RBZ Governor John Mangudya

Business Reporter
THE Zimbabwe Asset Management Company (Zamco) has absorbed about $100 million of the $750 million non-performing loans in the banking sector.

Zamco is an independent asset management company established by the Reserve Bank of Zimbabwe (RBZ) last year to resolve the scourge of non-performing loans (NPLs) by buying out from the commercial banks their collaterised loan books.

The entity started operating early this year.

Finance and Economic Development Minister Patrick Chinamasa said the formation of Zamco did not mean that the Central Bank would take over any loans that were recklessly given without due diligence.
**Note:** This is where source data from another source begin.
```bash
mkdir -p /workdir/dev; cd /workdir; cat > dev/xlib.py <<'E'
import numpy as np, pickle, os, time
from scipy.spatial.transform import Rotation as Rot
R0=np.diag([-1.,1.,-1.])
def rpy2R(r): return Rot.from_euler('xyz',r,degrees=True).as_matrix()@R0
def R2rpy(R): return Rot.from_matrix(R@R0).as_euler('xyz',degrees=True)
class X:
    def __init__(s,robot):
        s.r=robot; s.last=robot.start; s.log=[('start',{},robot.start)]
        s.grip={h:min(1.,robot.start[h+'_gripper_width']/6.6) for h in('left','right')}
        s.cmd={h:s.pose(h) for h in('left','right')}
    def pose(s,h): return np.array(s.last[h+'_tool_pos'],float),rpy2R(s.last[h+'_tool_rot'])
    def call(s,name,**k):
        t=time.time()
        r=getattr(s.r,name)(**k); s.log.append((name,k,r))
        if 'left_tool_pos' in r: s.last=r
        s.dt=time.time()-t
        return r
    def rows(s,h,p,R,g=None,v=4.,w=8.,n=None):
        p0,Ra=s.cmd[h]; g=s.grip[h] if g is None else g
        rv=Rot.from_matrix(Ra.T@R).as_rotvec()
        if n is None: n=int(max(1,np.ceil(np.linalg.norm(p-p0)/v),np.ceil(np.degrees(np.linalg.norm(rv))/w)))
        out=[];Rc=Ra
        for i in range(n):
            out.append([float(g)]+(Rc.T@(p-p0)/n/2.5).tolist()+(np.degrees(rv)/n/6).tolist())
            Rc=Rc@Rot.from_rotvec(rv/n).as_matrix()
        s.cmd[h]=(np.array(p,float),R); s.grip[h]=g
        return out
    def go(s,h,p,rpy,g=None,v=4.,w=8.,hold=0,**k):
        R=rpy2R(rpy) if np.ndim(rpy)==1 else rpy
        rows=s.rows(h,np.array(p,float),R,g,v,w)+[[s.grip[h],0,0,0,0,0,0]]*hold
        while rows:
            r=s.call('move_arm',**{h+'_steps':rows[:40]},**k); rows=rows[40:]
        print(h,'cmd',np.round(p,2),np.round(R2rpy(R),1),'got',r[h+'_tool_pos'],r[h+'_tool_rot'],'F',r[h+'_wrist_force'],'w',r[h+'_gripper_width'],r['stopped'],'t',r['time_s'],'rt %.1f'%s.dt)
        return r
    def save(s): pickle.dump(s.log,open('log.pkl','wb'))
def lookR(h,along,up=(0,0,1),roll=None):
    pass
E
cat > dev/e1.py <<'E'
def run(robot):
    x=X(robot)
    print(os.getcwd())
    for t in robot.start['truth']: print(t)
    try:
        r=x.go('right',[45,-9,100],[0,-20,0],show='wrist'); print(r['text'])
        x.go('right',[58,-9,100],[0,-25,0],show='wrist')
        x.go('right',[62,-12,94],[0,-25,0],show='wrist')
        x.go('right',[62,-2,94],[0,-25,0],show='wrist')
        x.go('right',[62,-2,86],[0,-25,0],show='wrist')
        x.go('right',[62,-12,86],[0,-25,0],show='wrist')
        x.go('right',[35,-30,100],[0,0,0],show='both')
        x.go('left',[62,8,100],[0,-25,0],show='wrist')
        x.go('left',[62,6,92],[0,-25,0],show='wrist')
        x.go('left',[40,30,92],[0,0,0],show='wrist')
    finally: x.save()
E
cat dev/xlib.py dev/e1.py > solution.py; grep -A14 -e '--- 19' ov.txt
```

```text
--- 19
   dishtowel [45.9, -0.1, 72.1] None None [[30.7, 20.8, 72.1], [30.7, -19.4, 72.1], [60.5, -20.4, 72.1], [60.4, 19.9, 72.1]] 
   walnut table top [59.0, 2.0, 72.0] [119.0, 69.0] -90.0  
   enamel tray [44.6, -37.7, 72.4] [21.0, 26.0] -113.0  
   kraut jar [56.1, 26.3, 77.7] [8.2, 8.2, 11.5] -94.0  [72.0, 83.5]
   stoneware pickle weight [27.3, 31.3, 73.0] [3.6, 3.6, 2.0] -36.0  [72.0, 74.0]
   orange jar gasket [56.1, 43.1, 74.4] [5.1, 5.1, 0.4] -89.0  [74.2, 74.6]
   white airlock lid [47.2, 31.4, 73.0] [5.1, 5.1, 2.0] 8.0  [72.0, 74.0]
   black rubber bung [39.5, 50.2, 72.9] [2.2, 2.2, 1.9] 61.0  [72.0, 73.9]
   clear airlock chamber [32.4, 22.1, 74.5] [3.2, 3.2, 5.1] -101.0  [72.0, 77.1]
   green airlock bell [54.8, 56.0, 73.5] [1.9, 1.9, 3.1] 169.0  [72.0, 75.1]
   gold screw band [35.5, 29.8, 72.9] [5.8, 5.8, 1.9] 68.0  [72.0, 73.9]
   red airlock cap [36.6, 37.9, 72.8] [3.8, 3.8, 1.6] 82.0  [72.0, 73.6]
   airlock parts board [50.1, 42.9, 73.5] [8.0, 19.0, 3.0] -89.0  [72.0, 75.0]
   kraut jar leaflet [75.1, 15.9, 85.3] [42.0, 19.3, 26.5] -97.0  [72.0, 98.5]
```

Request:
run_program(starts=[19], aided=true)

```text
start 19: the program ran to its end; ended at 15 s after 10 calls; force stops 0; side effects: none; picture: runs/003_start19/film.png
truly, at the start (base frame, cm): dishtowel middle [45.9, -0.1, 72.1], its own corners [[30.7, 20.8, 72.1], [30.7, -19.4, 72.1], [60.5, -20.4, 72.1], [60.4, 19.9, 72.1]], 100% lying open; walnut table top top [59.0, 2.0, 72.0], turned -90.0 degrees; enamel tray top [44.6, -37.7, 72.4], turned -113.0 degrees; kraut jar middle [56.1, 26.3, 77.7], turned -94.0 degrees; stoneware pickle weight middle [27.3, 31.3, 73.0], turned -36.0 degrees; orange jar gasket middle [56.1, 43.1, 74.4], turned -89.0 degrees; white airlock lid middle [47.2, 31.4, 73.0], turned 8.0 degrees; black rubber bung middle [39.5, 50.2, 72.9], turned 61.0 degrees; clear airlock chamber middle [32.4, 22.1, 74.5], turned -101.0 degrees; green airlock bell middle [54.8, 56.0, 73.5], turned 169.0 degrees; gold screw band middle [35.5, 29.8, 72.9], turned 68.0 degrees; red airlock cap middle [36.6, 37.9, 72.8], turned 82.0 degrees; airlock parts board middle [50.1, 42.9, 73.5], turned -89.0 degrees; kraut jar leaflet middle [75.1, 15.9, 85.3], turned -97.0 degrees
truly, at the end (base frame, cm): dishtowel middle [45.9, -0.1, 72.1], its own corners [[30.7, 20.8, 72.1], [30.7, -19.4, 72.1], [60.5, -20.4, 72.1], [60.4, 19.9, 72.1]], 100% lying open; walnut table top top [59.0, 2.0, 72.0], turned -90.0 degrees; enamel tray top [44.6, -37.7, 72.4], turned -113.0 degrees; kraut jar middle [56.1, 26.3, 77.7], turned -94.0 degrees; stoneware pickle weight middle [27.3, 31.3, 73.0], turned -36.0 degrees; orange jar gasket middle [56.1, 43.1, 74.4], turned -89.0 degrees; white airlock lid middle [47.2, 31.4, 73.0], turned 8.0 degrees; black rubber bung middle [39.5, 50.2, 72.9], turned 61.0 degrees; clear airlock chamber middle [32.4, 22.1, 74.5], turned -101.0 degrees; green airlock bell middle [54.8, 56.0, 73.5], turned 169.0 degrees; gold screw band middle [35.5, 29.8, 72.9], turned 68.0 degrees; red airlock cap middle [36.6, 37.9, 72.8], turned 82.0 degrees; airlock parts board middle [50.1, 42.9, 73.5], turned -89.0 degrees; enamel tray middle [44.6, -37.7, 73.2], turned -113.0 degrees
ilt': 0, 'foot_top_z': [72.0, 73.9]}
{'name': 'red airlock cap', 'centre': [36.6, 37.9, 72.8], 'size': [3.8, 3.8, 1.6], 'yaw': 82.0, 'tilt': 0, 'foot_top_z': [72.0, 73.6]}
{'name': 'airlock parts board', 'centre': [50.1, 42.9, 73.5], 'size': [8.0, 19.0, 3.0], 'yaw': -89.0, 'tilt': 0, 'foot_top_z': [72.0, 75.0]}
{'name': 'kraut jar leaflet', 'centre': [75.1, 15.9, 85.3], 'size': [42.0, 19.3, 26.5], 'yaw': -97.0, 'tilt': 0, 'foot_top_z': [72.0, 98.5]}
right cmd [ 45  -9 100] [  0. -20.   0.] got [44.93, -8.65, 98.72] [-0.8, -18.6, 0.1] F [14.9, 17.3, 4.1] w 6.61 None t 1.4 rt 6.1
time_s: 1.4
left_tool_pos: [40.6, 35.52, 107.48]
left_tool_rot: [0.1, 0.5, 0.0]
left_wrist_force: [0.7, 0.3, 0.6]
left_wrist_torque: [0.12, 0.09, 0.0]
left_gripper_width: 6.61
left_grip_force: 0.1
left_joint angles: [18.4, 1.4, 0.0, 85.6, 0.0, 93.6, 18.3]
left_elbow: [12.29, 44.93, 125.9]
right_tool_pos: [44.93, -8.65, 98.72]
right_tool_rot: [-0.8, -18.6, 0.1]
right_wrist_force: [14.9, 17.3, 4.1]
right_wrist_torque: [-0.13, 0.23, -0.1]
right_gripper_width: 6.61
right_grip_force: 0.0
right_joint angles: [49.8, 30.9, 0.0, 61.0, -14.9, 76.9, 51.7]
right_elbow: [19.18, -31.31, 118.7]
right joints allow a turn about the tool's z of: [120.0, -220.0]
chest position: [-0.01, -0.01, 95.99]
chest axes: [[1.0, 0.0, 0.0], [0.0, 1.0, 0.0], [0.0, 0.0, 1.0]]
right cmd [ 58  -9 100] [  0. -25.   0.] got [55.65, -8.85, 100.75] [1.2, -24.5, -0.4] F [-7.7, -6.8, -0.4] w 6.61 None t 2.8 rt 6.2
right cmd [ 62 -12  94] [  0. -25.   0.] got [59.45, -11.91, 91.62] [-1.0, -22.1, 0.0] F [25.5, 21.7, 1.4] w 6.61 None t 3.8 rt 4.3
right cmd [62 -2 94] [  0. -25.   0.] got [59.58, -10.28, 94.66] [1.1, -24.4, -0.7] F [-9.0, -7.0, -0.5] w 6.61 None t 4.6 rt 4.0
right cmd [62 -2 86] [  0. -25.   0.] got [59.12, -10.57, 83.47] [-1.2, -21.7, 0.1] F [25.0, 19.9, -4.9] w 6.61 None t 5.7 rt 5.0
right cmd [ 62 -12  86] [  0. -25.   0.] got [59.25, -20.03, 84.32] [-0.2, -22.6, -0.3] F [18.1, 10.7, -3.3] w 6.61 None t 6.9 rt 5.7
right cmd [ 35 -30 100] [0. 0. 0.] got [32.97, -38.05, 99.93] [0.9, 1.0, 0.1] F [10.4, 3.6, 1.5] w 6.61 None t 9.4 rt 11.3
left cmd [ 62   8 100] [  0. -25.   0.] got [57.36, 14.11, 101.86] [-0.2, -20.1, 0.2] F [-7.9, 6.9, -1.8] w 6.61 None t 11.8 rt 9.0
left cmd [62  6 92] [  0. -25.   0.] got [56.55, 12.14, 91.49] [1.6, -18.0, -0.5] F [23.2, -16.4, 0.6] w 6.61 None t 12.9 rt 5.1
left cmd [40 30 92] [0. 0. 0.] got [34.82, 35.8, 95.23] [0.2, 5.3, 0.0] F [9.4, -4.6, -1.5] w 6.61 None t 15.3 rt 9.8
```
“The main objective of this company is to buy out from the commercial banks collaterised loan books of the commercial institutions.

“The Reserve Bank, under this company will not take over any loans which were recklessly given without appropriate security,” he told Parliament on Wednesday.

“Already, this company (Zamco), in a very short period of time, two months, has already taken nearly $100 million from the loan book of financial institutions. Work is underway to proceed with that arrangement.”

The minister said the stock of non-performing loans across all the banking institutions was around $750 million.

He said the asset management firm was buying out NPLs with a view to clean up the balance sheets of commercial banks so that they are put in a state where they can confidently resume trading and lending.

In the 2015 monetary policy statement, RBZ governor, John Mangudya said the central bank was committed to ensuring that Zamco’s systems and processes were in line with international best practice.

In that regard, the assent management firm has received technical assistance from the International Monetary Fund.

The RBZ chief has said Zamco’s strategy for funding the acquisition of NPLs will comprise a number of options including government funding through long-term debt instruments that were approved in the 2015 national budget statement.

Mangudya also said NPLs acquisition approach was meant to prevent a moral hazard in the banking sector.

“This will also avoid Zamco being seen as pardoning past bad lending decisions. As part of the preparatory work the Reserve Bank in conjunction with Zamco carried out a market-wide exercise in December 2014 to ascertain the level of NPLs that meet the eligibility criteria,” he said.